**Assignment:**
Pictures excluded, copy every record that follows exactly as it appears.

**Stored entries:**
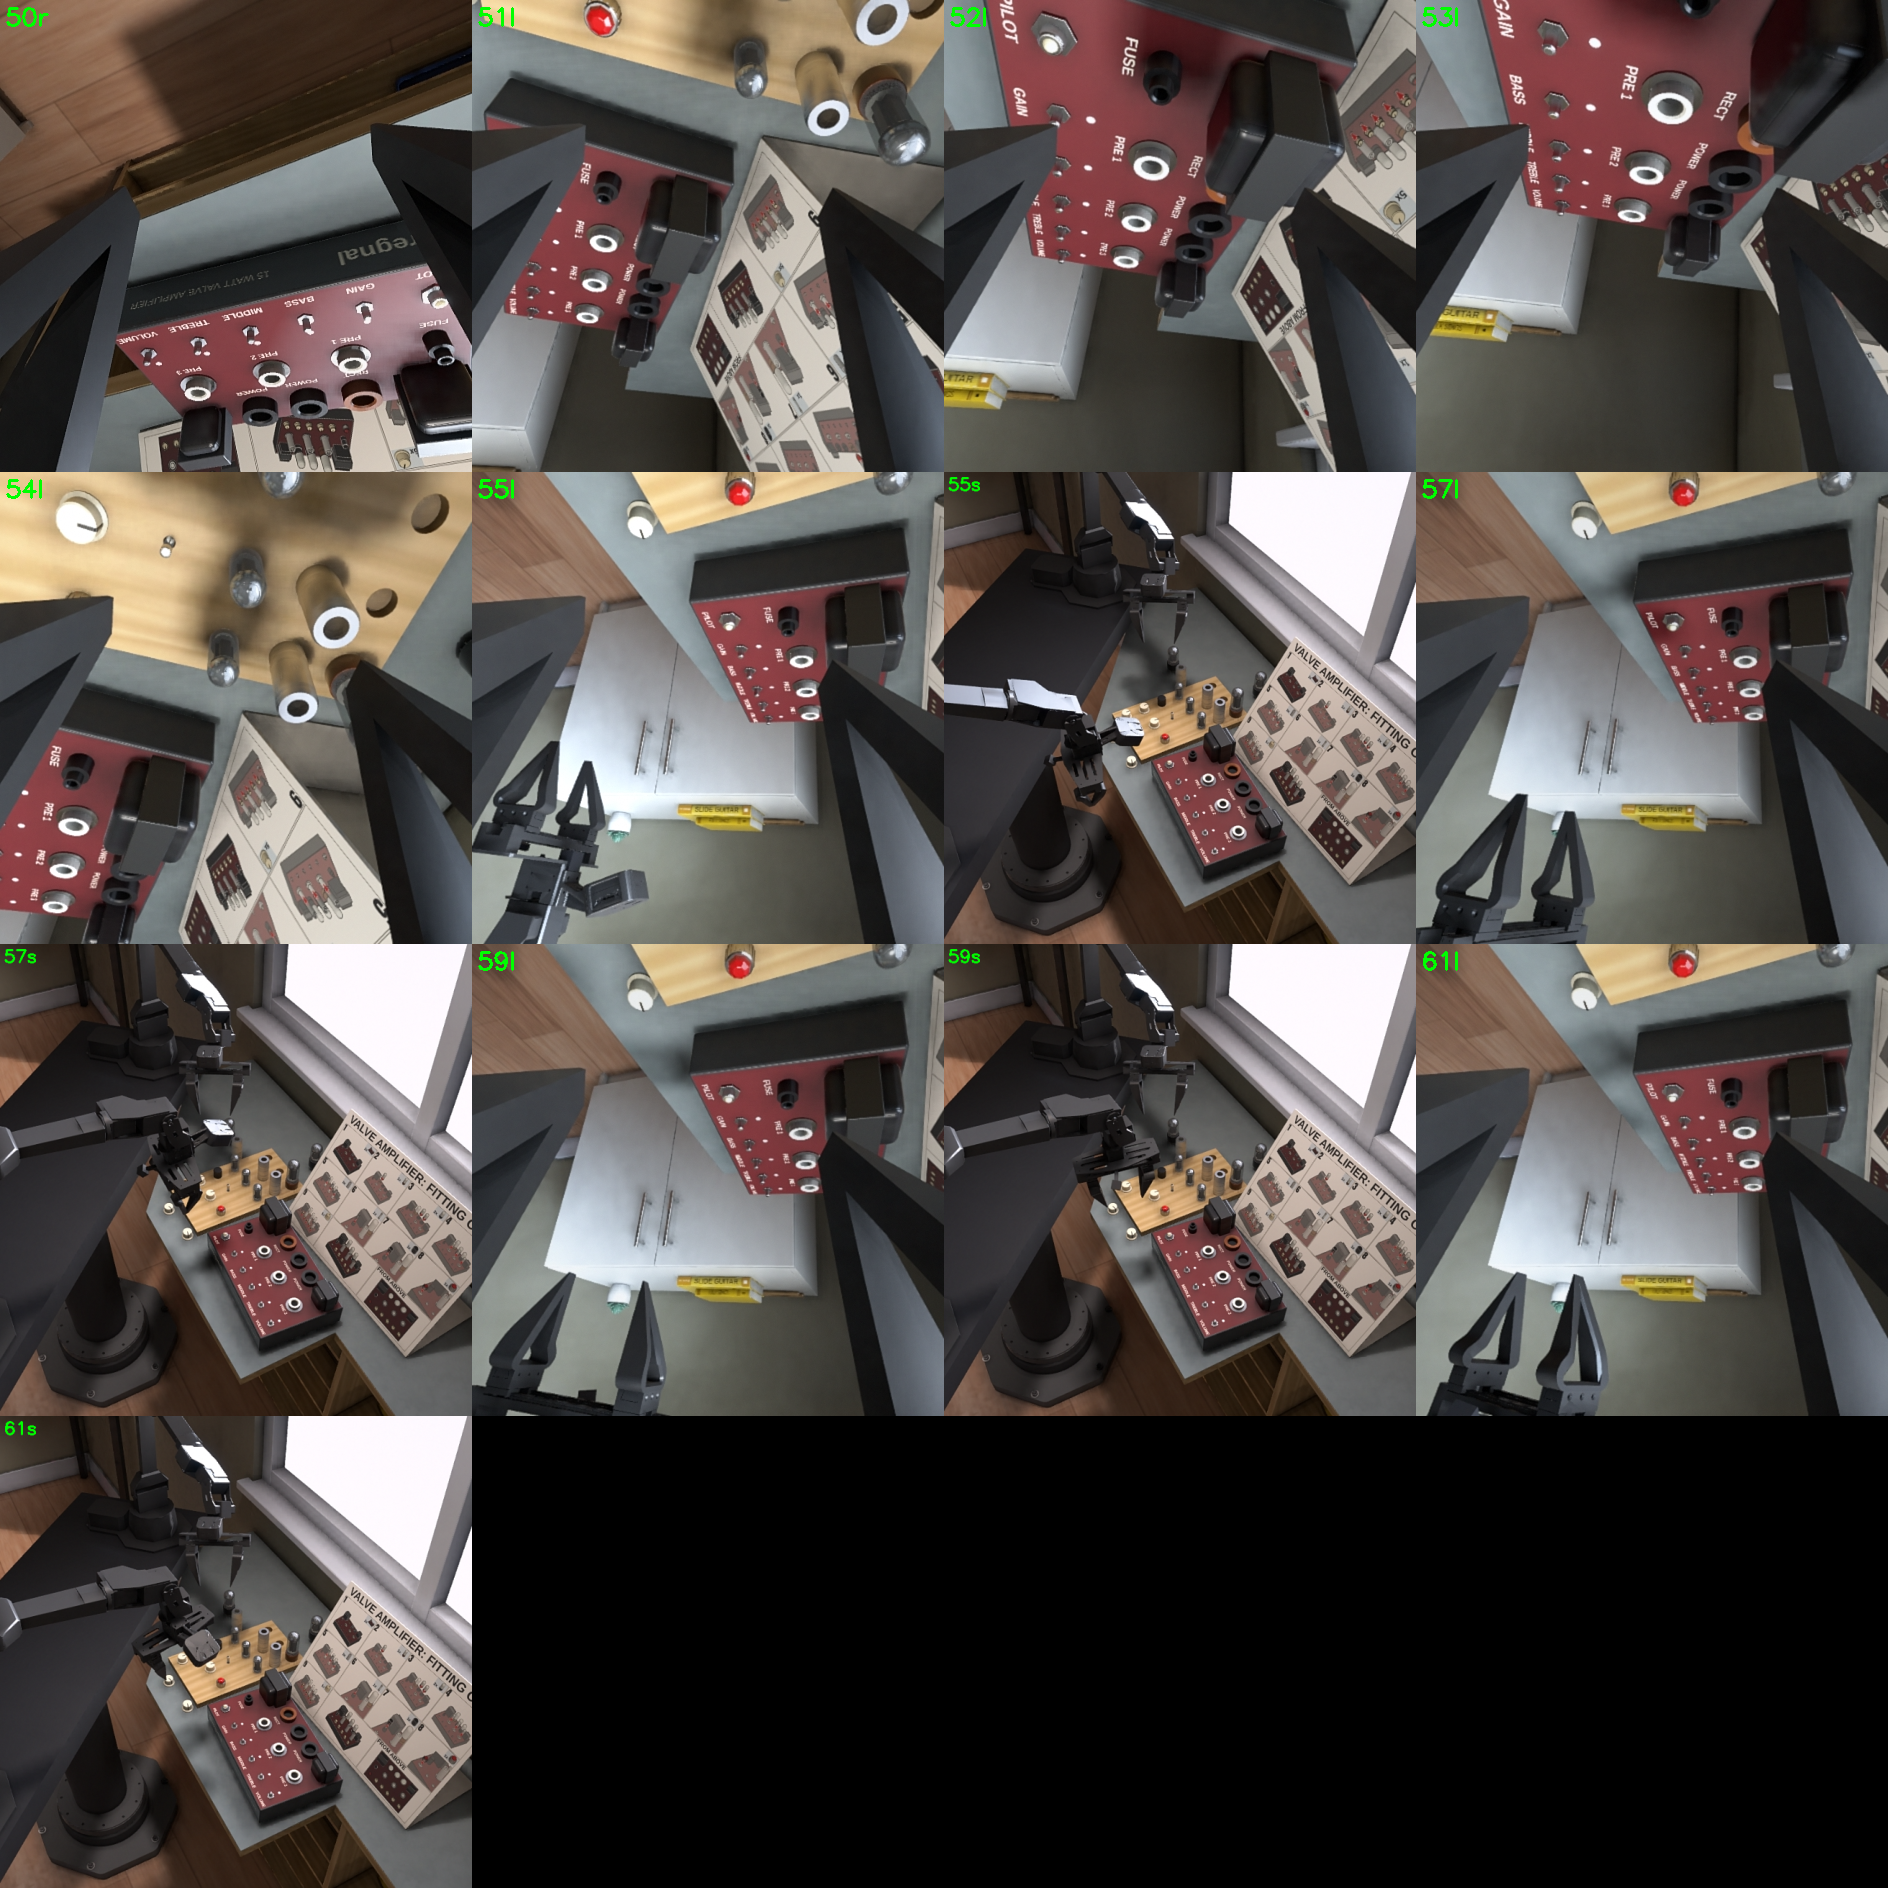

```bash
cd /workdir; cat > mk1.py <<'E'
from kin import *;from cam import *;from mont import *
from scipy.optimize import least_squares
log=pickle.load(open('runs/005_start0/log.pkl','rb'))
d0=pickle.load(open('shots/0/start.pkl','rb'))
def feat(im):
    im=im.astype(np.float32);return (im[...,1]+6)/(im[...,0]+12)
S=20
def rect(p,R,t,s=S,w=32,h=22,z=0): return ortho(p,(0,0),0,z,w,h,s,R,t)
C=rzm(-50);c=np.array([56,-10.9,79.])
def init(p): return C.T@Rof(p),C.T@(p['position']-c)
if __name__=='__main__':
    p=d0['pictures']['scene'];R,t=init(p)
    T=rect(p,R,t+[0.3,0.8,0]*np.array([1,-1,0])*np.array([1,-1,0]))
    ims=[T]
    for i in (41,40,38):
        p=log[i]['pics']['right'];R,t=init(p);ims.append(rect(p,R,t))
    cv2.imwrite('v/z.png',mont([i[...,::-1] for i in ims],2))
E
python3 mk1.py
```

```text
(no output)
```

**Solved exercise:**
```bash
cd /workdir; cat > mk1.py <<'E'
from kin import *;from cam import *;from mont import *
from scipy.optimize import least_squares
log=pickle.load(open('runs/005_start0/log.pkl','rb'))
d0=pickle.load(open('shots/0/start.pkl','rb'))
def feat(im):
    im=im.astype(np.float32);return (im[...,1]+6)/(im[...,0]+12)
S=20
def rect(p,R,t,s=S,w=32,h=22,z=0): return ortho(p,(0,0),0,z,w,h,s,R,t)
C=rzm(-50);c=np.array([56,-10.9,79.])
def init(p): return C.T@Rof(p),C.T@(p['position']-c)
if __name__=='__main__':
    p=d0['pictures']['scene'];R,t=init(p)
    T=rect(p,R,t+[0.3,0.8,0]*np.array([1,-1,0])*np.array([1,-1,0]))
    ims=[T]
    for i in (41,40,38):
        p=log[i]['pics']['right'];R,t=init(p);ims.append(rect(p,R,t))
    cv2.imwrite('v/z.png',mont([i[...,::-1] for i in ims],2))
E
python3 mk1.py
```

```text
(no output)
```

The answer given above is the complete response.